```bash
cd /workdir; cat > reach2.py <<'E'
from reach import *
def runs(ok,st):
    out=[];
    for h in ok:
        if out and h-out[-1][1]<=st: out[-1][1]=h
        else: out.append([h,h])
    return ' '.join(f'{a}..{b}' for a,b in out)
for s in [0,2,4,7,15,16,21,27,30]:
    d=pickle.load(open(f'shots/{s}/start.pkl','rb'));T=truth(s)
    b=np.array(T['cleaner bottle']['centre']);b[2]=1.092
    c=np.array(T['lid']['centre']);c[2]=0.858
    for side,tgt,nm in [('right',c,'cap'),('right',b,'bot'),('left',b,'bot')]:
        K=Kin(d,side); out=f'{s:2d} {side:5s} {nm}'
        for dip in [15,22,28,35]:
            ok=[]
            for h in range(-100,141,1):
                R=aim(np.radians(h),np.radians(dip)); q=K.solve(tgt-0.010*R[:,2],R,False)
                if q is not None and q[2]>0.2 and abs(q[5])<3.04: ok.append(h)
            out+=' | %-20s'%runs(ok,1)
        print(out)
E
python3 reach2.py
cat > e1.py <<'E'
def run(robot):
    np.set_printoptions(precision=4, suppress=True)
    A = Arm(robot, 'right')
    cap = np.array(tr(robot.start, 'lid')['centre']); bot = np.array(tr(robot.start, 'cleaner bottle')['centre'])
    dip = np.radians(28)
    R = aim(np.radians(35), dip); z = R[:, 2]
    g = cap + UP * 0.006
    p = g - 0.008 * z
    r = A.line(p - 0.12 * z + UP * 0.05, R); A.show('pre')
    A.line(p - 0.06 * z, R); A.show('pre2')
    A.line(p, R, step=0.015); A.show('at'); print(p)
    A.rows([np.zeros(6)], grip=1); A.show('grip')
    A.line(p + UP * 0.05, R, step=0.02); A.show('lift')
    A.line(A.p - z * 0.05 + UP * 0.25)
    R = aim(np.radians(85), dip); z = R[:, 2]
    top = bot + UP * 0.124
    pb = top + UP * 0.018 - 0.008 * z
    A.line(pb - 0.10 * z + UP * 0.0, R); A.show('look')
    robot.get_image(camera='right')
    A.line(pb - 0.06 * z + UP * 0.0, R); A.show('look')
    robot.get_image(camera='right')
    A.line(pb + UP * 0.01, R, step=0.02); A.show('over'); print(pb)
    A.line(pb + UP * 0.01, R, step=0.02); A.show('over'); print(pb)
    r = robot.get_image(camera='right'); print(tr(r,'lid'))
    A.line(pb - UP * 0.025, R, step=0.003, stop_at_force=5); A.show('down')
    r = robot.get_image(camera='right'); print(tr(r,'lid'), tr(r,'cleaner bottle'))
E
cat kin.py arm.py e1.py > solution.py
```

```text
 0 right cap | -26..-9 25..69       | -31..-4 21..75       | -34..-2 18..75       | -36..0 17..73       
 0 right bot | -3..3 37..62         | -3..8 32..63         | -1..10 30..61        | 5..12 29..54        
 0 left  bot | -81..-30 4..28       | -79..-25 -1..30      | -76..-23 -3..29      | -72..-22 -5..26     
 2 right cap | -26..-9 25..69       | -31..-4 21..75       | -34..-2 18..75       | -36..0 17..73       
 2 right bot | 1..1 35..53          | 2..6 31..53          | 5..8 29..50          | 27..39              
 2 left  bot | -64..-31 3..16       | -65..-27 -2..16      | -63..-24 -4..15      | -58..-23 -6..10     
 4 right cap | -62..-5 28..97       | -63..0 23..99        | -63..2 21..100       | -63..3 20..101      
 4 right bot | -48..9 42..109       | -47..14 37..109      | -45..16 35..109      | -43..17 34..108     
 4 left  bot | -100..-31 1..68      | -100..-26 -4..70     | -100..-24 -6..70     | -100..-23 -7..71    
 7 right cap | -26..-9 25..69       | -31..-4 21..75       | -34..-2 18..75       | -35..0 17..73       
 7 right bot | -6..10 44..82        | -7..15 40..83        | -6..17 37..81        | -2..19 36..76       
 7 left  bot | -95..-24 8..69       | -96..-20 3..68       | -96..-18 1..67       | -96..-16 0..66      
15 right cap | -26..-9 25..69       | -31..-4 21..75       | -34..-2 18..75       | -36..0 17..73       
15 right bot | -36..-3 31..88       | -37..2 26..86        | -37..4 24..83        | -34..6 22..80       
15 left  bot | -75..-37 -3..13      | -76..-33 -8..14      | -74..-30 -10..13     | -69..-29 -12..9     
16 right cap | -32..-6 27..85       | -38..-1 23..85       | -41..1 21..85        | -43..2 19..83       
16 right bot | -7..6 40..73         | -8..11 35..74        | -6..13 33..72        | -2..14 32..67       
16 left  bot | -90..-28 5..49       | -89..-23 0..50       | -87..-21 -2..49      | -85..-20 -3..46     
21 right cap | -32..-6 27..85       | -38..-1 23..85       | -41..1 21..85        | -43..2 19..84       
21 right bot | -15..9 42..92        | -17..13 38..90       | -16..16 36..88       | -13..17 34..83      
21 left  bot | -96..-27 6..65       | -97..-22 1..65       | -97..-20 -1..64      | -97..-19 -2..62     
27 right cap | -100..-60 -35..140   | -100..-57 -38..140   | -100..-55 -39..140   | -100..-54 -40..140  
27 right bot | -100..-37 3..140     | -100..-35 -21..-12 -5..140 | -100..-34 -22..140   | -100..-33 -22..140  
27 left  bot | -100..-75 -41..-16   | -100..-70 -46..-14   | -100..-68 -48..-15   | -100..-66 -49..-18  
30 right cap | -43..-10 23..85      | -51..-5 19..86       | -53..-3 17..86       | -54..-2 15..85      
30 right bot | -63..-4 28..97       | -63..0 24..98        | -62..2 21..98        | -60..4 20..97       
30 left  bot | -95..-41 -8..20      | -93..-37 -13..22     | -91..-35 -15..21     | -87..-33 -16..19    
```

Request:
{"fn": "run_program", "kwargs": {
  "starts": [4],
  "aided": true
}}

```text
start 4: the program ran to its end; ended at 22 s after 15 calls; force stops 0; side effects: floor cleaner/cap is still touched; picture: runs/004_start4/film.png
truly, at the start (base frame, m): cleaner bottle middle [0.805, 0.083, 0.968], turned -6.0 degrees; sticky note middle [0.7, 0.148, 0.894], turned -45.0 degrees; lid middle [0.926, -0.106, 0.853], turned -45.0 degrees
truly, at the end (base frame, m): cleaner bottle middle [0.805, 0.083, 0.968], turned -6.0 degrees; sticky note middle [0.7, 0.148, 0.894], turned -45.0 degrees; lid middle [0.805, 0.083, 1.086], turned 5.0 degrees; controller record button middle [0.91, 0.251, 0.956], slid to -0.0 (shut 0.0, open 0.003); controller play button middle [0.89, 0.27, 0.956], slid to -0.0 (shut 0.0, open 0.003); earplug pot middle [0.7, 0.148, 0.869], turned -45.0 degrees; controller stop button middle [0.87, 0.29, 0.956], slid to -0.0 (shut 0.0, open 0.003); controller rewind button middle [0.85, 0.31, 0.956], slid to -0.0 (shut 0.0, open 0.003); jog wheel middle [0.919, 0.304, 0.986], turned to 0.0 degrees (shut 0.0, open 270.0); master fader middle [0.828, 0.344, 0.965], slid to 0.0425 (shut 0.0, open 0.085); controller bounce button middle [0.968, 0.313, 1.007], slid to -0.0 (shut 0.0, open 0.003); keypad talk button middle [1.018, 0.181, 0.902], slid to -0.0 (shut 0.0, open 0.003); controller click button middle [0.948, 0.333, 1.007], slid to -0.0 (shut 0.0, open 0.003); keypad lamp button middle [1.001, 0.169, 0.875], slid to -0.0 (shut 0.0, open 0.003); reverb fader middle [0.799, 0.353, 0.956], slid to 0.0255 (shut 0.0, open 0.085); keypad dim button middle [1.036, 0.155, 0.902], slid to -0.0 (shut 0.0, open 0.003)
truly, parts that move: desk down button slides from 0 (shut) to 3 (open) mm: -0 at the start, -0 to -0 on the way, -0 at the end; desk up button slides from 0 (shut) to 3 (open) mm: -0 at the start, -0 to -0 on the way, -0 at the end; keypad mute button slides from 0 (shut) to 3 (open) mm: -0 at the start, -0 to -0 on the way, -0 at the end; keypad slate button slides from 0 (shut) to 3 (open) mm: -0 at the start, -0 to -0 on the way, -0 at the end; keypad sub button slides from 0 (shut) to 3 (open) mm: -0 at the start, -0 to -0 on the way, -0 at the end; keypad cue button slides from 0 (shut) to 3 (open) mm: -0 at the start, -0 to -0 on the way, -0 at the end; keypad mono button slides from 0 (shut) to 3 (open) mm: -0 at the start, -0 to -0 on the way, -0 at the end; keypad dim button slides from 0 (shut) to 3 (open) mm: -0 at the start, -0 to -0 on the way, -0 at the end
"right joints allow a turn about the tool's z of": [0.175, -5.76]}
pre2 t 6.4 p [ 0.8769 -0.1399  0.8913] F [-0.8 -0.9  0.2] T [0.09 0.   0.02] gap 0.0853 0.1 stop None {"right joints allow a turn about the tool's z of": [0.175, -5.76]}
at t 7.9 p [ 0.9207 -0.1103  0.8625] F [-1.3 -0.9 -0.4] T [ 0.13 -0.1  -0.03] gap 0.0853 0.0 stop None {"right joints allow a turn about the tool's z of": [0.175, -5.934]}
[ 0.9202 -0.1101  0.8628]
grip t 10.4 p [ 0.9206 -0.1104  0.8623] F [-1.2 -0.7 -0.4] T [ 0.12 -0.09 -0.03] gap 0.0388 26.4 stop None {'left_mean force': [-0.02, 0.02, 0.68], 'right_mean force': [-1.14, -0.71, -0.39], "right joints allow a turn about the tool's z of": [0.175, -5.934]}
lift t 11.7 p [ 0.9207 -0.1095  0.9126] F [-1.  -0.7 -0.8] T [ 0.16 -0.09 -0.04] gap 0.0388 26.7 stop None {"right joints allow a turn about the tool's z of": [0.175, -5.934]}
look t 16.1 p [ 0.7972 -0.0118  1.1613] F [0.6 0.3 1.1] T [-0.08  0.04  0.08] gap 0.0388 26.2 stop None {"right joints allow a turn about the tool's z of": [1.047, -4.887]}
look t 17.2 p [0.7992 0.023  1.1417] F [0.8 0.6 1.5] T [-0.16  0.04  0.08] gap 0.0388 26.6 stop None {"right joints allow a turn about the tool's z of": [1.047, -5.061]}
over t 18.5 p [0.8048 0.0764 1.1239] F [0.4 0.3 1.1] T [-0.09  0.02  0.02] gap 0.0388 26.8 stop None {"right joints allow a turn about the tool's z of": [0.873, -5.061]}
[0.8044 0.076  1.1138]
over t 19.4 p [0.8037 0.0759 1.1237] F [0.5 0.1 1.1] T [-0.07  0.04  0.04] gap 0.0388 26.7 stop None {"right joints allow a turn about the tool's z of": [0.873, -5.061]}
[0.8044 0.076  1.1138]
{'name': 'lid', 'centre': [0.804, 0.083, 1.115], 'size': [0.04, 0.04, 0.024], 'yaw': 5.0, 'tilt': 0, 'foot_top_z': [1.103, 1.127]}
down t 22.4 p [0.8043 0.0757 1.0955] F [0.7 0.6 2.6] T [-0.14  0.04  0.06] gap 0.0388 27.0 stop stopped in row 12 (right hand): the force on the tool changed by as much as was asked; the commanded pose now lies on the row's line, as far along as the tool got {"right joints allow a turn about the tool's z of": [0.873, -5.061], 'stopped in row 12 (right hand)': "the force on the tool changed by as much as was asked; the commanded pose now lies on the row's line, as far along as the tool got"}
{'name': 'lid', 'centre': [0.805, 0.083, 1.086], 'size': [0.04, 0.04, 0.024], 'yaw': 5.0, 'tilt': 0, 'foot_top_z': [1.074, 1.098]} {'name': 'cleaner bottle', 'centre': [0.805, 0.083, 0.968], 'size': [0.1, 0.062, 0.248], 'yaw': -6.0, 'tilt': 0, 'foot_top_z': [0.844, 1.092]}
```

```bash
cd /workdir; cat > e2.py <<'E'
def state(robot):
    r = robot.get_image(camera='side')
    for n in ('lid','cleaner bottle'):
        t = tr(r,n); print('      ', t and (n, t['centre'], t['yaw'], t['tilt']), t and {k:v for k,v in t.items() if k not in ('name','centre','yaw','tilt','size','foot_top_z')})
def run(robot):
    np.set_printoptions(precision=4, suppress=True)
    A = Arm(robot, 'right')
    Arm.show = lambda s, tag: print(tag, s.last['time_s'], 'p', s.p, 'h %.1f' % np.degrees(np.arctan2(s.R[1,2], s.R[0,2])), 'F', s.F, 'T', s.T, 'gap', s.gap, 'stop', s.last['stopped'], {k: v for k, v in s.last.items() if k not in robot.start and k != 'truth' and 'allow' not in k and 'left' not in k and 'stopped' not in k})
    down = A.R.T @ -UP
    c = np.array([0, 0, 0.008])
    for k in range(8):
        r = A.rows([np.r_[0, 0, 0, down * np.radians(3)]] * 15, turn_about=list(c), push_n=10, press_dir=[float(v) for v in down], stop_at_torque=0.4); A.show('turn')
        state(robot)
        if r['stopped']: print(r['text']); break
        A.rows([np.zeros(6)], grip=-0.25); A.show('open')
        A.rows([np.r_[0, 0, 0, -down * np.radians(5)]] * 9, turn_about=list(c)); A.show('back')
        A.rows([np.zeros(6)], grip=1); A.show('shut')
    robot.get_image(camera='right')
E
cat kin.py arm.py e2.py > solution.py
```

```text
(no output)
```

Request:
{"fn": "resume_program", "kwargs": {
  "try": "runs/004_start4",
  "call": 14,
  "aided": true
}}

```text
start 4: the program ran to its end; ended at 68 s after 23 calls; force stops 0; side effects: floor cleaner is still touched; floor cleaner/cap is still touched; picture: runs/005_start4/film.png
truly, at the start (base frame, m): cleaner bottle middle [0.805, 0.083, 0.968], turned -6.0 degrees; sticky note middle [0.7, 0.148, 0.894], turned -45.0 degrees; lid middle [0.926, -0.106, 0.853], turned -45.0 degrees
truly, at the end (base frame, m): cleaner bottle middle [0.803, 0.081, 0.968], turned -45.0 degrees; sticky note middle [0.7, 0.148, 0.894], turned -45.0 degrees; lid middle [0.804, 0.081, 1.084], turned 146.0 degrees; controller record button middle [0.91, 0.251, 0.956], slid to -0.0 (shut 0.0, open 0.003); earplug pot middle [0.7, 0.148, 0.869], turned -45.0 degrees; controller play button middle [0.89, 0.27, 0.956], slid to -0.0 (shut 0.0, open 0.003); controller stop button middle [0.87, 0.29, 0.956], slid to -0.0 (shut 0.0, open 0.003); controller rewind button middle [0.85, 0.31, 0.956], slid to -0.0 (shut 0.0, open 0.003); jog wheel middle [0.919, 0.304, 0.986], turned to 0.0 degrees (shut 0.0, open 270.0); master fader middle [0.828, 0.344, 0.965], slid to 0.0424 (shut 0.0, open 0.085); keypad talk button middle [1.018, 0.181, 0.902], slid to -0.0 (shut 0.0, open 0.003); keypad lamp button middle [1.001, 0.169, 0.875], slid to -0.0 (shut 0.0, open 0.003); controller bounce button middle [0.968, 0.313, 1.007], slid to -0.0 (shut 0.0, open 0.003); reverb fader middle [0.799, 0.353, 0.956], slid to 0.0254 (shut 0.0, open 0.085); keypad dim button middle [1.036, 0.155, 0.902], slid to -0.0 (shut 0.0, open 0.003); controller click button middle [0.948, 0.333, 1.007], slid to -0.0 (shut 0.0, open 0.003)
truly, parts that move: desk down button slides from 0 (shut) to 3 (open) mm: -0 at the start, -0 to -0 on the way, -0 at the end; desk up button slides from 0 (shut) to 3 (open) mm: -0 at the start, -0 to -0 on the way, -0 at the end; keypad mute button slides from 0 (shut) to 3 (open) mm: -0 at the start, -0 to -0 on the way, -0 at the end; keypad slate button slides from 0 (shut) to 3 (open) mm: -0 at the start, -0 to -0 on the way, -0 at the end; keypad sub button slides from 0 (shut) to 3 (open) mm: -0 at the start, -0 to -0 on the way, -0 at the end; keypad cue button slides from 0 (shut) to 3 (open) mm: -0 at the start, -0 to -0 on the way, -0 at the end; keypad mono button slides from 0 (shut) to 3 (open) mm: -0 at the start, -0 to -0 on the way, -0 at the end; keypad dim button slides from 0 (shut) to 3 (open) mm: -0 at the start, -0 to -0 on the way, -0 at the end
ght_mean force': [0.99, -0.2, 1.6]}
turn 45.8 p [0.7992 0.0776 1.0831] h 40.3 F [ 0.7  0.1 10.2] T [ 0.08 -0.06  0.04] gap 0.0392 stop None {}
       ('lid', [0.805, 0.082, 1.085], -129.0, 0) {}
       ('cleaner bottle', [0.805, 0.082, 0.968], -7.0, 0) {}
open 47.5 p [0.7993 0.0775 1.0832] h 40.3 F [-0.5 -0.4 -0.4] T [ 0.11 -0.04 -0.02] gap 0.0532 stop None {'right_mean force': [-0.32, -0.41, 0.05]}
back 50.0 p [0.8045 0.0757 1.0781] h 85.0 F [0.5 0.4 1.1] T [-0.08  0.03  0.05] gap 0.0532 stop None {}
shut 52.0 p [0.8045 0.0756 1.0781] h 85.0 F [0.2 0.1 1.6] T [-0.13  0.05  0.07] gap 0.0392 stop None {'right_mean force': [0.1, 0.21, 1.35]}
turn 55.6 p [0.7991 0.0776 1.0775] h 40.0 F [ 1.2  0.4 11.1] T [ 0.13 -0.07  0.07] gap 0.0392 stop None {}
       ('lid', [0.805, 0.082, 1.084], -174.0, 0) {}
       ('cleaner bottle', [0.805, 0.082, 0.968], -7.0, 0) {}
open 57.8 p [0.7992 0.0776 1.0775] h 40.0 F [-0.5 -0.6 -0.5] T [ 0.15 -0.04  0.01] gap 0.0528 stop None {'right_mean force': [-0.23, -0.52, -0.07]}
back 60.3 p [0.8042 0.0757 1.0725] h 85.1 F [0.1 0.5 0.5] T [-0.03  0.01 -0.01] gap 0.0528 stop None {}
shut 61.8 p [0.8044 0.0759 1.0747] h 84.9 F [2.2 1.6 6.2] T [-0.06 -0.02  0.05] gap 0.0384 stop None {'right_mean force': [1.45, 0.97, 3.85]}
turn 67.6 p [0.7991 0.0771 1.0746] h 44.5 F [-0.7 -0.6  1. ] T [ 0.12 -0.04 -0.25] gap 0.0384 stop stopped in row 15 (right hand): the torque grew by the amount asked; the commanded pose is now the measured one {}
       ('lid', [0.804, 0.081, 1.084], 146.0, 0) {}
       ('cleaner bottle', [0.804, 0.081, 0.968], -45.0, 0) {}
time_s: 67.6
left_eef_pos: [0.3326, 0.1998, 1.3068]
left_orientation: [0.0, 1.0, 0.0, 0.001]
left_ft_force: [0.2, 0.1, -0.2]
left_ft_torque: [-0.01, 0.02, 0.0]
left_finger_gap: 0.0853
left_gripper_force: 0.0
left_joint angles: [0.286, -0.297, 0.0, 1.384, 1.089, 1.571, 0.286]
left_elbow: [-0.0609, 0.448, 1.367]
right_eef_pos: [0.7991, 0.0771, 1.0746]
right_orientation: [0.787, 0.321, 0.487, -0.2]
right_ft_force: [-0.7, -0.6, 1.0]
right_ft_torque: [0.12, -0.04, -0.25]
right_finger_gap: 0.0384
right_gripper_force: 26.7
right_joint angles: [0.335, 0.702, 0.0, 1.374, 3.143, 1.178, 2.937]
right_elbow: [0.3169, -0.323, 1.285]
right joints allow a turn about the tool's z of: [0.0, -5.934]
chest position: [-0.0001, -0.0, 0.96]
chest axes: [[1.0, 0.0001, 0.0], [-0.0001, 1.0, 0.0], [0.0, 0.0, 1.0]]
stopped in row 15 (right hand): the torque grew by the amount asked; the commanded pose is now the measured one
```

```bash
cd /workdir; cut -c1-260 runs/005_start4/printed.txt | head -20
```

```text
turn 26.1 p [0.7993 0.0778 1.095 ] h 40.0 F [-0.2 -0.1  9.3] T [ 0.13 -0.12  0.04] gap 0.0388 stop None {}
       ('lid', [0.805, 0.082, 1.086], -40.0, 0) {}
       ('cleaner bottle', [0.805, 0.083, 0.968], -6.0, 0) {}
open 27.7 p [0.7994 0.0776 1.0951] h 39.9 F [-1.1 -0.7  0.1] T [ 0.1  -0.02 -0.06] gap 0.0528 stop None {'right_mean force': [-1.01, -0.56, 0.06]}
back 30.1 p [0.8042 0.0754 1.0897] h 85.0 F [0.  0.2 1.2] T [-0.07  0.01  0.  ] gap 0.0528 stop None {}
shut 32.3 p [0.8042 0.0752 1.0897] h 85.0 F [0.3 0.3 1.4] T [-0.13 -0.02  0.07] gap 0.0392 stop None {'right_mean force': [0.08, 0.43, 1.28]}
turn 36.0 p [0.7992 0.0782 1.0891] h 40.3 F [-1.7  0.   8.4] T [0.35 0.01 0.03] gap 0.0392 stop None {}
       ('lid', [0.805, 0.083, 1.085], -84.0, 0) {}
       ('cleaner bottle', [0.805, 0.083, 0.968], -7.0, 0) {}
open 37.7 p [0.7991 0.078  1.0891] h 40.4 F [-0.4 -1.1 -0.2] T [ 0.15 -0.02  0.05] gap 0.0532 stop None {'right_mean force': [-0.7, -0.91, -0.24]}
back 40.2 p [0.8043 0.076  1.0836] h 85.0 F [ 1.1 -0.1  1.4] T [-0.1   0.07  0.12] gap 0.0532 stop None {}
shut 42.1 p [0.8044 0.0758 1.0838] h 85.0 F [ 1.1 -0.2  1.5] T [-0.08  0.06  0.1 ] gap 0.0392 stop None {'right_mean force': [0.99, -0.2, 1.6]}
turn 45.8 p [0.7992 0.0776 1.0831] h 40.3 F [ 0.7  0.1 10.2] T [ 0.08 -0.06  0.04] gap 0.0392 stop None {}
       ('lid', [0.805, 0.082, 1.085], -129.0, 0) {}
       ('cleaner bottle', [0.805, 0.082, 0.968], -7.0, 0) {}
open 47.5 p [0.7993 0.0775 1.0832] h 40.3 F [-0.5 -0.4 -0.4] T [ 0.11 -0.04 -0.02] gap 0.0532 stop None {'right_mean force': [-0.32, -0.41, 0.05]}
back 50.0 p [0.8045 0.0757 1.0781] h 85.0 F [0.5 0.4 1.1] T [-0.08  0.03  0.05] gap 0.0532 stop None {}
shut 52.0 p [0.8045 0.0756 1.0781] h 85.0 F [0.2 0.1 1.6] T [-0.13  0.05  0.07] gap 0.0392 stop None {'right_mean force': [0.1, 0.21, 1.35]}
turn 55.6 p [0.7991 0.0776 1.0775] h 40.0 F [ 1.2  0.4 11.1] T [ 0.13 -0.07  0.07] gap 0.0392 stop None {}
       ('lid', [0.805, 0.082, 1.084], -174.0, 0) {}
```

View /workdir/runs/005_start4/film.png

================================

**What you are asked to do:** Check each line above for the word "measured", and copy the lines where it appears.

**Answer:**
turn 67.6 p [0.7991 0.0771 1.0746] h 44.5 F [-0.7 -0.6  1. ] T [ 0.12 -0.04 -0.25] gap 0.0384 stop stopped in row 15 (right hand): the torque grew by the amount asked; the commanded pose is now the measured one {}
stopped in row 15 (right hand): the torque grew by the amount asked; the commanded pose is now the measured one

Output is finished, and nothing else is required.